As Democratic momentum continues (Sam Farr is now a yes vote, for example), a bit of a scoop for House Republicans, though it probably won't be enough: they've obtained a memo from senior Democratic spokespeople to other Democratic spokespeople urging them to avoid talking about parts of the health care debate that are a mite inconvenient to the notion that the overall reform will be deficit neutral.

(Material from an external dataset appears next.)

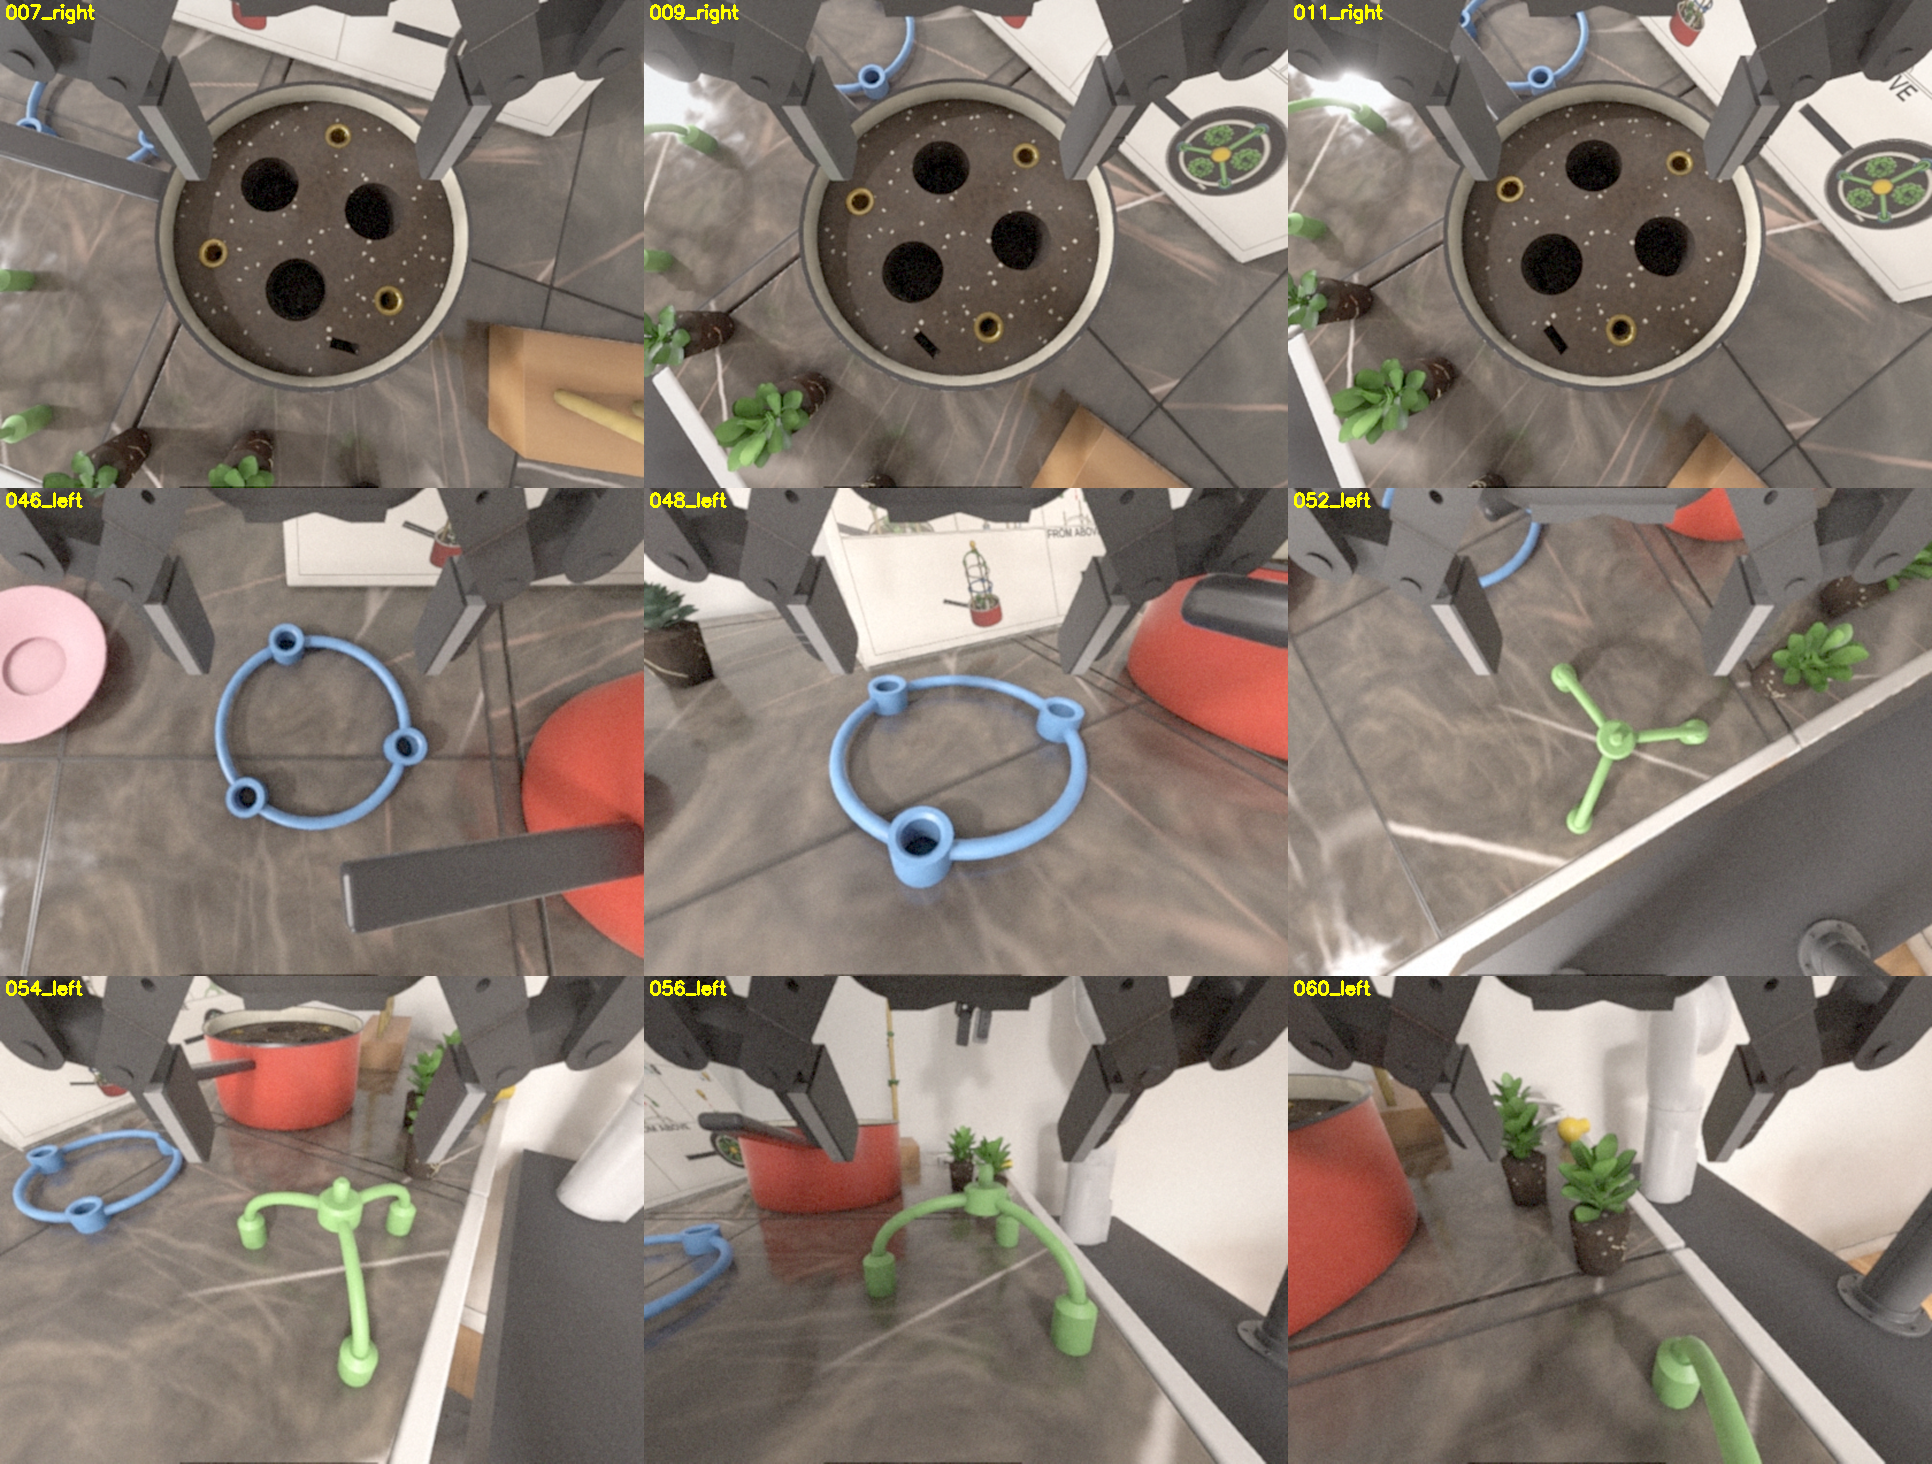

 (Read it here: 20100319100051579.pdf) Specifically, of course, the "doc fix" -- known internally as "SGR," for "sustainable growth rate."  Basically, Medicare's physicial reimbursement system will create liabilities of more than $330 billion over ten years. So the Democratic document warnspress secretaries in boldface type: "The inclusion of a full SGR repeal would undermine reform's budget neutrality."  

Why yes. Yes it would. That's why members should "focus only on the deficit reduction and number of Americans covered."

Elsewhere, the document notes that the preliminary CBO estimate released yesterday doesn't include certain discretionary spending items, so "Do Not Give Them Ground By Debating Details."

Democrats do have responses to all of this: the doc fix will be fixed later in the year -- though in a way that may cut payments to doctors --  and it won't in and of itself contribute to long-term deficits (unless it isn't fixed), and in any event the health care legislation is as honest an attempt to extrapolate costs as there's been.  

Still, it's never good to admit that you've got to fudge a bit to keep a handle on the talking points.